Most of the ski resorts want to expand and take over more back country areas. Threatening "us" with citations, like it is "Private Property", is not going to help fulfill their goals.

Even when avalanche control is done inside the resort boundaries, that doesn't guarantee safety. These are mountains, and therefore inherently dangerous. When people get hurt at a resort they feel entitled to sue somebody. They think they are at Disneyland and everything is controlled. They need to be aware of, and accept the danger.
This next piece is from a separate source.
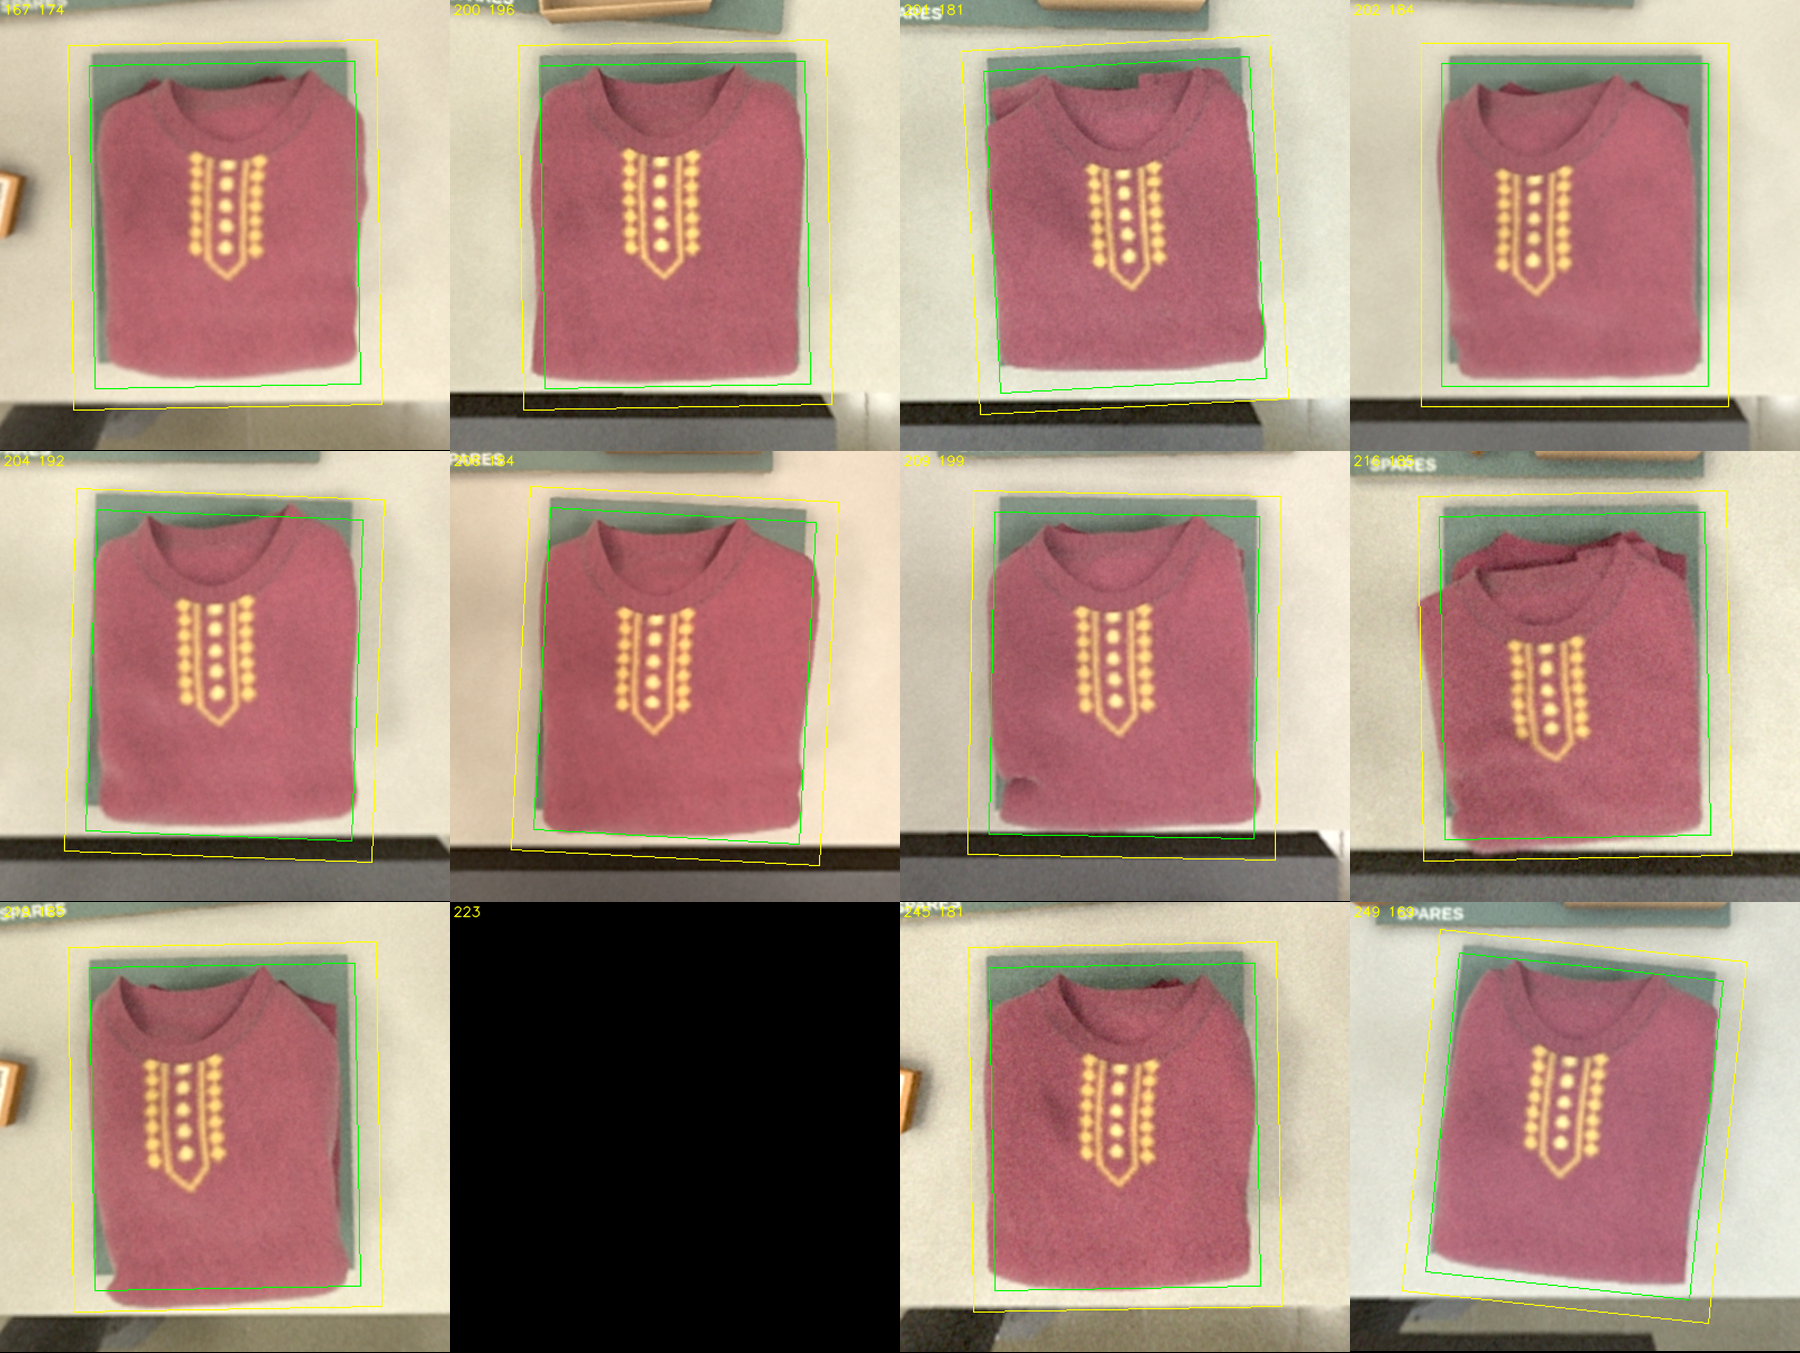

Thank to all the resorts for letting us ski on "YOUR" mountain and hopefully all the ski areas will remain "open" for back county access.

Let it snow!

Ms Molli
Bountiful, Utah

The trespassers should ALL be cited and they should ALL be charged with the bill when rescuerers all called.

Ernest T. Bass
Bountiful, UT

Ms Molli: Most ski areas sit on National Forest property. For the most part they can only limit what happens on their permitted area while they are open for the season. I can certainly go hike the runs at Snowbird any time during the summer without them having any jurisdiction to cite me. The taxpayers own it.
Alta is a perfect example. Anyone can hike and ski or board the runs pre and post season, it should be perfectly legal. Riders must accept the risk of avalanches but they certainly shouldn't be cited.

Ms Molli
Bountiful, Utah

@Bass, then don't rescue them as that should be part of the risk. We can't have people using the ski areas that are not yet open, have no avalance protection in place, have signs posted re no trespassing, and then have risk takers using them and expecting public/private resources to pay to rescue them.

Jacknife
Salt Lake City, UT

@Molli, most search and rescue teams are voluntary and therefore require very little of your tax dollars.

RIP

Thank you to all the SAR (in this case recovery), you are definitely under appreciated here in Utah.

sknny tires fat skis
Cottonwood Heights, UT

My condolences to the family. Jamie was a legend and will live on in memory.

Can you believe Snowbird's attitude? A local world record-holding legend dies in LCC and all the Bird can talk about is that he was on their land. I can hear him thinking "without paying." That is wrong. Actually Mr. Pierre was in the national forest on public land using the public mountains.

Pretty scary attitude. Let's propose a new bill called the Jamie Pierre Act that limits Ski resort expansion to its current levels and re-grants the right to the public to use the public land.

cammmy
SALT LAKE CITY, UT

Come on, give the guy a break! This guy was an extended family member to me and I'm sure you would be speaking differently if he were related to you! He was a professional who took some risks and paid the price. Maybe if we all had 4X4s there would be fewer fatalities on the roads in severe snow storms. Do you want to charge people fines if their Minivans don't have all wheel drive and they get into a wreck? How about massive fines if you don't have snow tires 1/2 of the year here in N. Utah?? Anybody for more government-imposed fines?

DeltaFoxtrot
West Valley, UT

@Cammmy: I have a front drive car... I don't have snow tires. If the roads are bad enough that I can't get traction, I stay home. If a blizzard warning is called during the middle of the day, I go home. It costs me two, maybe 3 days of work a year... which is a lot better than risking my life and my vehicle by venturing out.

Ms Molli
Bountiful, Utah

@ Cammy, I wouldn't expect people to risk their lives to come to the aid of extreme risk takers, particularly if they were in an area they weren't supposed to be in. My family is just that way -- we wouldn't expect others to put their lives at risk when we decide to do something daring and stupid. And no one should be in a "severe snow storm" if their vehicle cannot handle it -- they are putting other lives at risk as well as their own.

DUBBLEDUB
Scottsdale, AZ

Gotta say, I agree with EVERYTHING that Ms. Molli has said.